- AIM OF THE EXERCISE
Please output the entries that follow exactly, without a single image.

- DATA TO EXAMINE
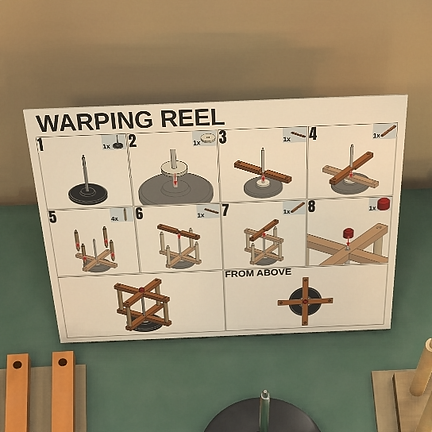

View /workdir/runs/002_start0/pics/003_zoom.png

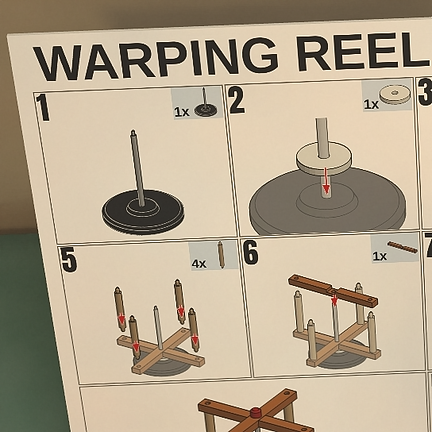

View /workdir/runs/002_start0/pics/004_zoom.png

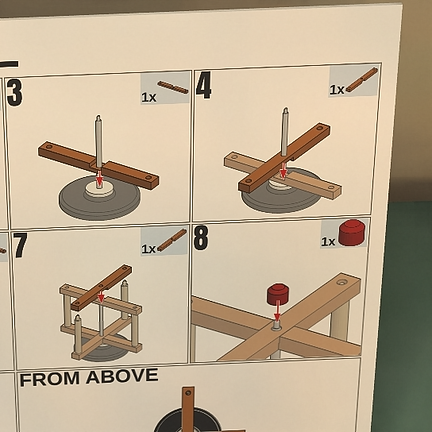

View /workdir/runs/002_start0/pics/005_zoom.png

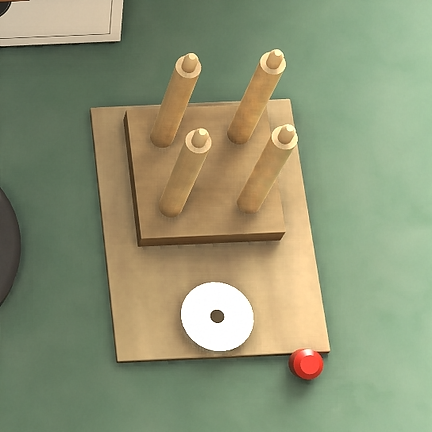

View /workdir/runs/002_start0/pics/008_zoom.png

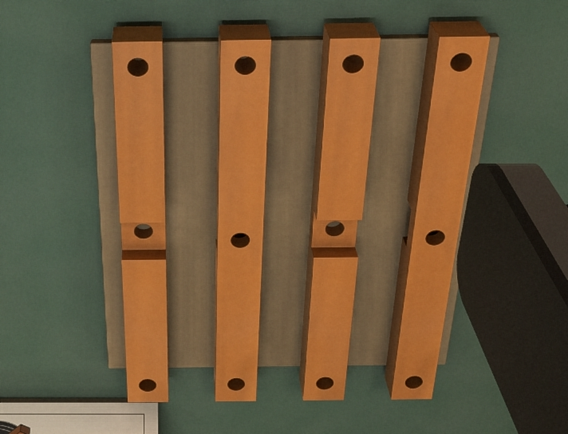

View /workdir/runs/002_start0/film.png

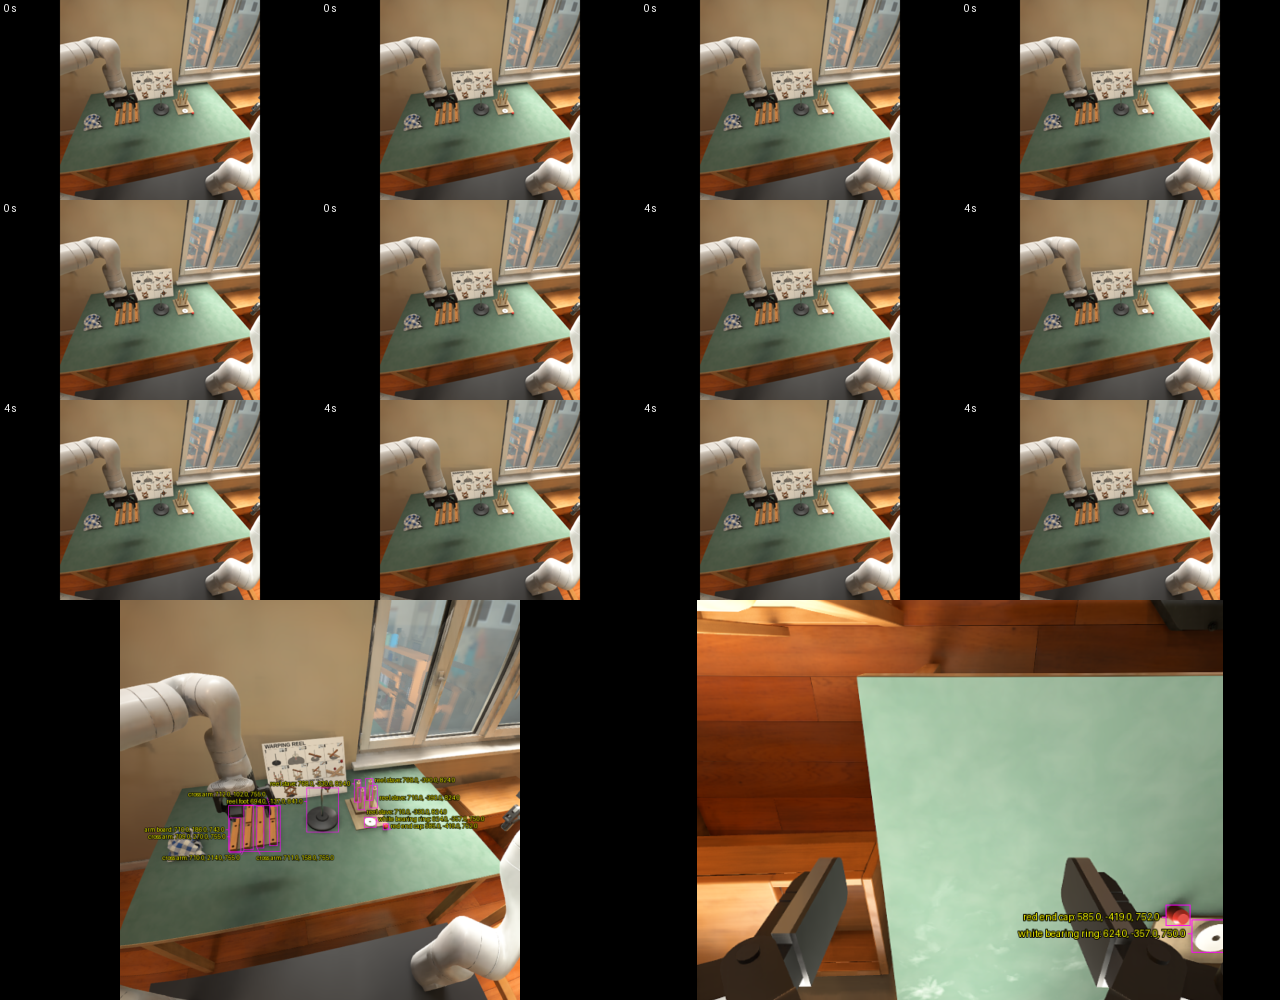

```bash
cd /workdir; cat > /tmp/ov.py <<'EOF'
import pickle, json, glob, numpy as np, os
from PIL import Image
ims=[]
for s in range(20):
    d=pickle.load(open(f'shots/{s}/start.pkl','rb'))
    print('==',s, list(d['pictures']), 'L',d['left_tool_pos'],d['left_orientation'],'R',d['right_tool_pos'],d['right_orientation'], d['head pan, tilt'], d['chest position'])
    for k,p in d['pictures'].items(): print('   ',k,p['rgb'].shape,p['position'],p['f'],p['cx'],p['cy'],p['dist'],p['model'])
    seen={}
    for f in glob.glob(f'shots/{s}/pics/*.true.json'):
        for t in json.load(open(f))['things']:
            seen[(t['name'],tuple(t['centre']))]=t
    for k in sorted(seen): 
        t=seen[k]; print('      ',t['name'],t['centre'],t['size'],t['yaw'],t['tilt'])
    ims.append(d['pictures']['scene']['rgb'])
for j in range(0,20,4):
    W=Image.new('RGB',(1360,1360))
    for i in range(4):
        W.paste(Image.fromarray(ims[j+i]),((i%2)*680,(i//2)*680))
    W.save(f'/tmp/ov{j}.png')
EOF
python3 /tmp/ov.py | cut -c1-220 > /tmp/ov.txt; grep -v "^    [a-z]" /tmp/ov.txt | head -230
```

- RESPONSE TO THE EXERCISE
View /workdir/runs/002_start0/pics/003_zoom.png


View /workdir/runs/002_start0/pics/004_zoom.png


View /workdir/runs/002_start0/pics/005_zoom.png


View /workdir/runs/002_start0/pics/008_zoom.png


View /workdir/runs/002_start0/film.png


```bash
cd /workdir; cat > /tmp/ov.py <<'EOF'
import pickle, json, glob, numpy as np, os
from PIL import Image
ims=[]
for s in range(20):
    d=pickle.load(open(f'shots/{s}/start.pkl','rb'))
    print('==',s, list(d['pictures']), 'L',d['left_tool_pos'],d['left_orientation'],'R',d['right_tool_pos'],d['right_orientation'], d['head pan, tilt'], d['chest position'])
    for k,p in d['pictures'].items(): print('   ',k,p['rgb'].shape,p['position'],p['f'],p['cx'],p['cy'],p['dist'],p['model'])
    seen={}
    for f in glob.glob(f'shots/{s}/pics/*.true.json'):
        for t in json.load(open(f))['things']:
            seen[(t['name'],tuple(t['centre']))]=t
    for k in sorted(seen): 
        t=seen[k]; print('      ',t['name'],t['centre'],t['size'],t['yaw'],t['tilt'])
    ims.append(d['pictures']['scene']['rgb'])
for j in range(0,20,4):
    W=Image.new('RGB',(1360,1360))
    for i in range(4):
        W.paste(Image.fromarray(ims[j+i]),((i%2)*680,(i//2)*680))
    W.save(f'/tmp/ov{j}.png')
EOF
python3 /tmp/ov.py | cut -c1-220 > /tmp/ov.txt; grep -v "^    [a-z]" /tmp/ov.txt | head -230
```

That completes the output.